(fot. archiwum)
Szczypiorniści Travelandu Olsztyn nie powtórzyli rezultatu uzyskanego w ubiegłym roku. Po drugiej porażce z Zagłębiem Lubin olsztynianie uplasowali się na szóstej pozycji, a więc miejsce niżej niż przed rokiem.
Zespół ze stolicy regionu sam jest sobie winien temu, że miejsce z poprzedniego roku nie zostało obronione. Pierwsze spotkanie rozegrane przed ponad tygodniem w Olsztynie gospodarze przegrali różnicą trzech bramek. Na początku drugiej połowy piątkowego (14.05), rewanżowego pojedynku sytuacja jednak diametralnie się odmieniła. Na około 25 minut przed końcową syreną Traveland prowadził aż dziewięcioma bramkami! Ostatecznie zespół z Olsztyna i tak przegrał w Lubinie różnicą jednego gola.
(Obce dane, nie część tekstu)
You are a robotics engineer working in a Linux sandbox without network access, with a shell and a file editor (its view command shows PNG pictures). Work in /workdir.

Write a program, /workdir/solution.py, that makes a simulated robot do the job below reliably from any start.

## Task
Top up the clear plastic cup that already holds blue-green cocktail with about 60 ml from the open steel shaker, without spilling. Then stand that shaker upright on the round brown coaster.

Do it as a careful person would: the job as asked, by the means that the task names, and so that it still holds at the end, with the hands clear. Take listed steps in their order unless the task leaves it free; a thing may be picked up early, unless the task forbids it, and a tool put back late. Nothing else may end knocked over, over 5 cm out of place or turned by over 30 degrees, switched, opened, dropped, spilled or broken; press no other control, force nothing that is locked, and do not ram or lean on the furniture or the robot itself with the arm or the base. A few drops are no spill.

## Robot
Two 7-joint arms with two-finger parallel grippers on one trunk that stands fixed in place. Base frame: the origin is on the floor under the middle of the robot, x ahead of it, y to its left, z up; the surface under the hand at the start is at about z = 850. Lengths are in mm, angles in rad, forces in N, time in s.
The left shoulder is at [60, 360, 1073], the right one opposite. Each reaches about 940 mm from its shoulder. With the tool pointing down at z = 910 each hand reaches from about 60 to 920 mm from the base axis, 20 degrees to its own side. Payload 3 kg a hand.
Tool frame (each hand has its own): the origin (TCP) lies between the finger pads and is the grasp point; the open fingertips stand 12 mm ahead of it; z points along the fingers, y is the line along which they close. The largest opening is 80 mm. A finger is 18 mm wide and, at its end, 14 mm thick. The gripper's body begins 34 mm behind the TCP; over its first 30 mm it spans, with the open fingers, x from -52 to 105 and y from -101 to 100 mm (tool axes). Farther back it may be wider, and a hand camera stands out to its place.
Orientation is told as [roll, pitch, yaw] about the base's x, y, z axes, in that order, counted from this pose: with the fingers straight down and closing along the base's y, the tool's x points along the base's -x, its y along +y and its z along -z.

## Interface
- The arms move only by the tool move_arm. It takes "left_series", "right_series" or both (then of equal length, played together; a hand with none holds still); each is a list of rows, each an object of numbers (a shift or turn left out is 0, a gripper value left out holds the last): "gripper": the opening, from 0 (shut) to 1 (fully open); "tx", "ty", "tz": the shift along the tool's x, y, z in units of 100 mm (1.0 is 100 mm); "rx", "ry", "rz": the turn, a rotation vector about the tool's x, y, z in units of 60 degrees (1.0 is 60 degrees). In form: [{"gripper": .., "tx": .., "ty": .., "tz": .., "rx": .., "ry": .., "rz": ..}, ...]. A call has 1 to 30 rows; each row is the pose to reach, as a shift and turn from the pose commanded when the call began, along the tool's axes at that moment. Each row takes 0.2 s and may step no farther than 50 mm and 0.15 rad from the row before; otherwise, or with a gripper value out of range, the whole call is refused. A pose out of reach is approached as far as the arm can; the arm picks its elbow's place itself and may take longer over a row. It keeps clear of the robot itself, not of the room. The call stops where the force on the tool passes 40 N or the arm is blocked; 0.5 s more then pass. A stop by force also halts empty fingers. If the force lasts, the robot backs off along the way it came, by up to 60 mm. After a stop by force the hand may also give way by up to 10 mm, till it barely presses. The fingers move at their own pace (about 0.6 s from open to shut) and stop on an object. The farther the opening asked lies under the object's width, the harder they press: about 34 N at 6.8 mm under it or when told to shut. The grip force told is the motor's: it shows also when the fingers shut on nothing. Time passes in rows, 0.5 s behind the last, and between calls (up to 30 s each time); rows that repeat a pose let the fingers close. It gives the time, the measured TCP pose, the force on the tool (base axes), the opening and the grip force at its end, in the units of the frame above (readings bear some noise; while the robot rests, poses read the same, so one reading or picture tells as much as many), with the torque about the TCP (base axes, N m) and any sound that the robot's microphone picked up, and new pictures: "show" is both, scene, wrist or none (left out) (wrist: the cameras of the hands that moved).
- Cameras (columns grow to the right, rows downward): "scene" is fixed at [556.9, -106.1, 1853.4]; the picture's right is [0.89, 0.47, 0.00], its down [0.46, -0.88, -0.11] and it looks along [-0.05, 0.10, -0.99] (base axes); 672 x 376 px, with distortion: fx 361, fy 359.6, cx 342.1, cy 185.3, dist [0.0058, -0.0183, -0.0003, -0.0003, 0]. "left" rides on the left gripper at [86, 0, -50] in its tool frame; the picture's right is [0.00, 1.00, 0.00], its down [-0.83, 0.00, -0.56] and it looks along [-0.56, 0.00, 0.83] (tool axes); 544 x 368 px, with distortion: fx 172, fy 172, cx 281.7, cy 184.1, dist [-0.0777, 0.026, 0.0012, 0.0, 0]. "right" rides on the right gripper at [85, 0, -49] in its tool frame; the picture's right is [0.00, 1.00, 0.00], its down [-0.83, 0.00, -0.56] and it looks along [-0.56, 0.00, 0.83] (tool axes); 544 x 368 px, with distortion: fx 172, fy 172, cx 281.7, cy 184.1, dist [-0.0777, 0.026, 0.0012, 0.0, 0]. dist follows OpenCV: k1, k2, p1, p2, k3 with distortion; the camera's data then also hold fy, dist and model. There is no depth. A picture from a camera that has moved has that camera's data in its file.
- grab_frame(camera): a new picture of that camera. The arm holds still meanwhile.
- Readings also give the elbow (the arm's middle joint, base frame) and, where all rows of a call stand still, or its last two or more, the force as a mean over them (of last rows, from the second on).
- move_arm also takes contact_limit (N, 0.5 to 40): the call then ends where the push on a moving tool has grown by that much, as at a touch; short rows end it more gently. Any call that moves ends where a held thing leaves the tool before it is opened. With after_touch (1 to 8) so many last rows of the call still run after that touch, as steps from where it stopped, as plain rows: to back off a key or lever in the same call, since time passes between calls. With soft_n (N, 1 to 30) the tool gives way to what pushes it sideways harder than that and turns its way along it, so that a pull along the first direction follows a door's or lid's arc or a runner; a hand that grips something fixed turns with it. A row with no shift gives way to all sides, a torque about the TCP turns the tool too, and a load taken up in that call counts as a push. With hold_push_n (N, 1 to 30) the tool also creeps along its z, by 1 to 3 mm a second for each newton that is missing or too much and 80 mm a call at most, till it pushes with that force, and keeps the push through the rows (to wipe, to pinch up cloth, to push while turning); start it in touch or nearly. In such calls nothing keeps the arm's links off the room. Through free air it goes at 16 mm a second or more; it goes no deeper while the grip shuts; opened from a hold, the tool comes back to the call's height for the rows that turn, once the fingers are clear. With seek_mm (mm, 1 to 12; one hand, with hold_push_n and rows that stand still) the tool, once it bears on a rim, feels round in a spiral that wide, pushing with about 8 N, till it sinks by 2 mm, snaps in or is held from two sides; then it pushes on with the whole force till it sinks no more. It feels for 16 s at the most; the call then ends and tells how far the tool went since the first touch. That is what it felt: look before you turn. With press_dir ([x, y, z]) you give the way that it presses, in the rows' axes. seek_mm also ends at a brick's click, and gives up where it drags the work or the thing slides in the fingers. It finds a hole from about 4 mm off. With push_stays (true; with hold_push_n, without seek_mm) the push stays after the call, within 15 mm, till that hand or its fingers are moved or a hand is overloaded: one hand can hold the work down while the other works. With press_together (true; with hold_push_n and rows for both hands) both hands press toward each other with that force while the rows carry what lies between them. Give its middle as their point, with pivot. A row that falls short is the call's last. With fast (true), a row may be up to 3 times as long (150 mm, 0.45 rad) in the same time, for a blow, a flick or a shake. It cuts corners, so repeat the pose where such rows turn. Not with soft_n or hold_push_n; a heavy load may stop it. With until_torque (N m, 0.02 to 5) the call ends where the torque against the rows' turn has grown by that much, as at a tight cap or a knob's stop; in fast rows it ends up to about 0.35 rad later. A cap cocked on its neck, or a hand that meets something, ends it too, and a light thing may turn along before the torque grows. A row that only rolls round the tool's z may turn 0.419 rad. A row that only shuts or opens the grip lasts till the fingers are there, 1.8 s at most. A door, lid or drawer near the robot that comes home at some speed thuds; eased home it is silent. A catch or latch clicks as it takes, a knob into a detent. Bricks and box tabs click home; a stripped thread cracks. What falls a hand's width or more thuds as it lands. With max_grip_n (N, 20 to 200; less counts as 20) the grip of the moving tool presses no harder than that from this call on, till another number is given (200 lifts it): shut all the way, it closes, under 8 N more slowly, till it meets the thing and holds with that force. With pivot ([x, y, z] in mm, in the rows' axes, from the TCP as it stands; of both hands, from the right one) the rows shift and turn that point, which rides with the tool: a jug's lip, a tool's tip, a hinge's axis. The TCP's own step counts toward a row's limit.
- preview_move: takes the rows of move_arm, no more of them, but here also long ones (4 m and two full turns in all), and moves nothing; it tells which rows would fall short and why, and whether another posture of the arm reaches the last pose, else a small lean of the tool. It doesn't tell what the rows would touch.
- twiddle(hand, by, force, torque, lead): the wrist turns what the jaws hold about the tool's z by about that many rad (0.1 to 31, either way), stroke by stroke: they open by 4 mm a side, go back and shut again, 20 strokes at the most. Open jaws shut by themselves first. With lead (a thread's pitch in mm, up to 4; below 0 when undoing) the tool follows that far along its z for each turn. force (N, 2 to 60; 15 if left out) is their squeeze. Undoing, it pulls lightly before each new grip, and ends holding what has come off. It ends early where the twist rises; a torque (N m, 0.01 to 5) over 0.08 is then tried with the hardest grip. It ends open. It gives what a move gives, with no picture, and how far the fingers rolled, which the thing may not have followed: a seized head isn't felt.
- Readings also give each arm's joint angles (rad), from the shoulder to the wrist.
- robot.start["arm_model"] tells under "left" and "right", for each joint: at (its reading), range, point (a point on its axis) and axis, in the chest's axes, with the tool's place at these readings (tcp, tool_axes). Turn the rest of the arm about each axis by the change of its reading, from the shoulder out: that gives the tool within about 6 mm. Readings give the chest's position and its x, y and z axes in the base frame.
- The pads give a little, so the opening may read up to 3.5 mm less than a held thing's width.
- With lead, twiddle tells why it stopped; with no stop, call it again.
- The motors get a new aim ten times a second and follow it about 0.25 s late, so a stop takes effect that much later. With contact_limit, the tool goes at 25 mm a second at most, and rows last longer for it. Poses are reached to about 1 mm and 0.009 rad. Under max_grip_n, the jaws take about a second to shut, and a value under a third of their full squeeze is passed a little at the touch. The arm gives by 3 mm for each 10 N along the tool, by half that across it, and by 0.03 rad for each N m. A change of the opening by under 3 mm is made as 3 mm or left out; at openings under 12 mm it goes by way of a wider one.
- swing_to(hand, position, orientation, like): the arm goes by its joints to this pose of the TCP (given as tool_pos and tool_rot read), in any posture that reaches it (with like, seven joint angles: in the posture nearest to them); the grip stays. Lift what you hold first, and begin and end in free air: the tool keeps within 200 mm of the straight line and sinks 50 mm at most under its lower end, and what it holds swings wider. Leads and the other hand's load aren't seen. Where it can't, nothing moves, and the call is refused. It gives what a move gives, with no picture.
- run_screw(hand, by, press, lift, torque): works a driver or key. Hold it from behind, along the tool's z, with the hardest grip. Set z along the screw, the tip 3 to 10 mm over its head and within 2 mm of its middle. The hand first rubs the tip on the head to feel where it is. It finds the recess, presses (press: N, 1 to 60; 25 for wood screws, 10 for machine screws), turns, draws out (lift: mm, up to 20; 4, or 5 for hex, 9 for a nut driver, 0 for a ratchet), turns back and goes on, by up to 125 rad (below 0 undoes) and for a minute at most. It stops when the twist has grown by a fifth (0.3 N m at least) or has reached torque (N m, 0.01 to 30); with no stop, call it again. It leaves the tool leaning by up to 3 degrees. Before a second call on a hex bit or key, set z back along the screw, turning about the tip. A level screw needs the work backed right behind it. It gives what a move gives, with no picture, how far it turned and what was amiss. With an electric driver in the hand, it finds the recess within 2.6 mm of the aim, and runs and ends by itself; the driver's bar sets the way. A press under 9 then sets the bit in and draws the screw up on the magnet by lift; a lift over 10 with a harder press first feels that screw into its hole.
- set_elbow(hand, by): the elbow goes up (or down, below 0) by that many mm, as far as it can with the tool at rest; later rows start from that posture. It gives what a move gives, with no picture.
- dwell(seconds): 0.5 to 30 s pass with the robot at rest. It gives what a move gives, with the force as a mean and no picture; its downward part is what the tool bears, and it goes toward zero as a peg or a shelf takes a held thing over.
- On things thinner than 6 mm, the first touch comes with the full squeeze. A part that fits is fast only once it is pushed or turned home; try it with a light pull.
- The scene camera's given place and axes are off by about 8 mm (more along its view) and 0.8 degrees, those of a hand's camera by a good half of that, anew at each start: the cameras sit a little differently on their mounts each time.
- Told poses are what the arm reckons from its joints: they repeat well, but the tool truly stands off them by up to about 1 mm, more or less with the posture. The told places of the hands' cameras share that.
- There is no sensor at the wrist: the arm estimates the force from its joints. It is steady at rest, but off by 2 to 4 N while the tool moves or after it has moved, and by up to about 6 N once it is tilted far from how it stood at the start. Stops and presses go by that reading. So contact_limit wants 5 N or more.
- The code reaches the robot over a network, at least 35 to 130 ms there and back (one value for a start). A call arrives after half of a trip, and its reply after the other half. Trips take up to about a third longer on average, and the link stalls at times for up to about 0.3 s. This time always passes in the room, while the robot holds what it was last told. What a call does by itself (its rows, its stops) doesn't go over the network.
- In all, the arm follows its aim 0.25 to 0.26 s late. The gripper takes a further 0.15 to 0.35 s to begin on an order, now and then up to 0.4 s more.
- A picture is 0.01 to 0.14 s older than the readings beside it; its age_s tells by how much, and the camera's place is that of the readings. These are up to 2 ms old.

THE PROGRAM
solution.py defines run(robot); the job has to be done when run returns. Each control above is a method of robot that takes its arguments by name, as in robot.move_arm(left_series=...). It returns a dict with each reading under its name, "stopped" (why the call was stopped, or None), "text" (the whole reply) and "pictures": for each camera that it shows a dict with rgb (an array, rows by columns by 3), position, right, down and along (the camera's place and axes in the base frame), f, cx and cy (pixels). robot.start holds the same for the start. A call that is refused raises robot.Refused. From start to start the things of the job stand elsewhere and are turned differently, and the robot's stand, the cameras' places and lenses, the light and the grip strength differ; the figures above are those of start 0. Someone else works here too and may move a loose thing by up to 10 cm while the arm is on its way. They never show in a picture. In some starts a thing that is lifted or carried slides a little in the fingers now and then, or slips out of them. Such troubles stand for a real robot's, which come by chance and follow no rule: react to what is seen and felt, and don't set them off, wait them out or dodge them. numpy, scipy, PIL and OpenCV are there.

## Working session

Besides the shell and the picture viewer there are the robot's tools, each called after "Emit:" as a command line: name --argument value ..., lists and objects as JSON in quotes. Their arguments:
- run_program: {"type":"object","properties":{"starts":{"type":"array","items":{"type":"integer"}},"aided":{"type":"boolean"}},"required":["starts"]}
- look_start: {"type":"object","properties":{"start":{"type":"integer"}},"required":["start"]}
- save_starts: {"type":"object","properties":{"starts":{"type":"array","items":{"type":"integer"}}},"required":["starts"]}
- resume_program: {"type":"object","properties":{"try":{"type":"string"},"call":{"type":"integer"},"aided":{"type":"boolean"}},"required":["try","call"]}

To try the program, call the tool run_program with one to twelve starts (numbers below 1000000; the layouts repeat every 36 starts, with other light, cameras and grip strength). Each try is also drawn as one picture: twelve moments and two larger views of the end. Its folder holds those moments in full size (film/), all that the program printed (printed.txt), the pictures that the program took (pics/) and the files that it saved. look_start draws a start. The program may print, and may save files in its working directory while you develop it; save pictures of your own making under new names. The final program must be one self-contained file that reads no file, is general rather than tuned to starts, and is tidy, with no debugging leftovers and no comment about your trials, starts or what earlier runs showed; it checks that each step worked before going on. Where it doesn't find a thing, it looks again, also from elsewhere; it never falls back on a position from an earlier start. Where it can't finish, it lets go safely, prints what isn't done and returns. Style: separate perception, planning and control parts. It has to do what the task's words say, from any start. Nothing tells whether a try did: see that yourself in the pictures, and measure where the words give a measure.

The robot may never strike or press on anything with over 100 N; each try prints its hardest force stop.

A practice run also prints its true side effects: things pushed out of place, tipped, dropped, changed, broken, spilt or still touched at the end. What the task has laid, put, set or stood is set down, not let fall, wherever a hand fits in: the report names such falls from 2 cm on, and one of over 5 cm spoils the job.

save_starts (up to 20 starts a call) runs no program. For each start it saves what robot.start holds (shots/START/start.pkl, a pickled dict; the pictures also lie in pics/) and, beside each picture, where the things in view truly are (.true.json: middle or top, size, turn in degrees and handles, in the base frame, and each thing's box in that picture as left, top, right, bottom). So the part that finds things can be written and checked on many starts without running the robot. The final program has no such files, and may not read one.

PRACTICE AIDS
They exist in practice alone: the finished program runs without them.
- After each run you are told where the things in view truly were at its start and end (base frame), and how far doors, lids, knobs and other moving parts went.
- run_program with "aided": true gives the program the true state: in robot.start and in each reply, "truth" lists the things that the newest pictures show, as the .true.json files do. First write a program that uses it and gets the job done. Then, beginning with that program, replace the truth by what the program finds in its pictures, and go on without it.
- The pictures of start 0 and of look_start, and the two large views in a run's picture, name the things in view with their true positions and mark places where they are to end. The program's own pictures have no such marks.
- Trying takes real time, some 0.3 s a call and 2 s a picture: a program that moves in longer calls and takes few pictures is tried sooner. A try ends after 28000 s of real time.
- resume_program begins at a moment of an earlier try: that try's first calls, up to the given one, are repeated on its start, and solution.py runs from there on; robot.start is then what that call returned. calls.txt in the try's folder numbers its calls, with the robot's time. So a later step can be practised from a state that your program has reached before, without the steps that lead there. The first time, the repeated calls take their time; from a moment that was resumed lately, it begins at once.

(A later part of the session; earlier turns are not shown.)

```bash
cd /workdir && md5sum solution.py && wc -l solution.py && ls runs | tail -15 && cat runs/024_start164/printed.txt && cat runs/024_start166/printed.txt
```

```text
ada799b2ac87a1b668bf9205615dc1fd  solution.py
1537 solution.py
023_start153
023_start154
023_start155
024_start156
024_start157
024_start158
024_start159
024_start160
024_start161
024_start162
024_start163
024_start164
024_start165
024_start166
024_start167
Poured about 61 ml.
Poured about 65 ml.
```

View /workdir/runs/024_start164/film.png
Lubinianie zajęli zatem piąte miejsce w rozgrywkach. Siódmą pozycję dzięki dwukrotnemu pokonaniu Piotrkowianina Piotrków Trybunalski wywalczyli zawodnicy Nielby Wągrowiec. Z kolei z ekstraklasą definitywnie pożegnały się zespoły Powenu Zabrze i AZS-u AWFiS Gdańsk. Miejsce wśród najlepszych polskich zespołów zachował Śląsk Wrocław, a w barażu piłkarze Chrobrego Głogów zagrają z Miedzią Legnica. Pewne jest natomiast to, że w przyszłym sezonie w ekstraklasie zagrają ekipy AZS-u Gorzów Wielkopolski i Stali Mielec.
Najważniejsze rozstrzygnięcia dopiero jednak przed nami. Wczoraj w Kielcach i Płocku rozpoczęły się decydujące starcia o medale. W pierwszych meczach triumfowali gospodarze. Bliżej złotego medalu są więc szczypiorniści Vive, którzy rozprawili się z ekipą MMTS-u Kwidzyn. Z kolei Wisła okazała się lepsza od Azotów-Puławy. Jutro kolejne pojedynki.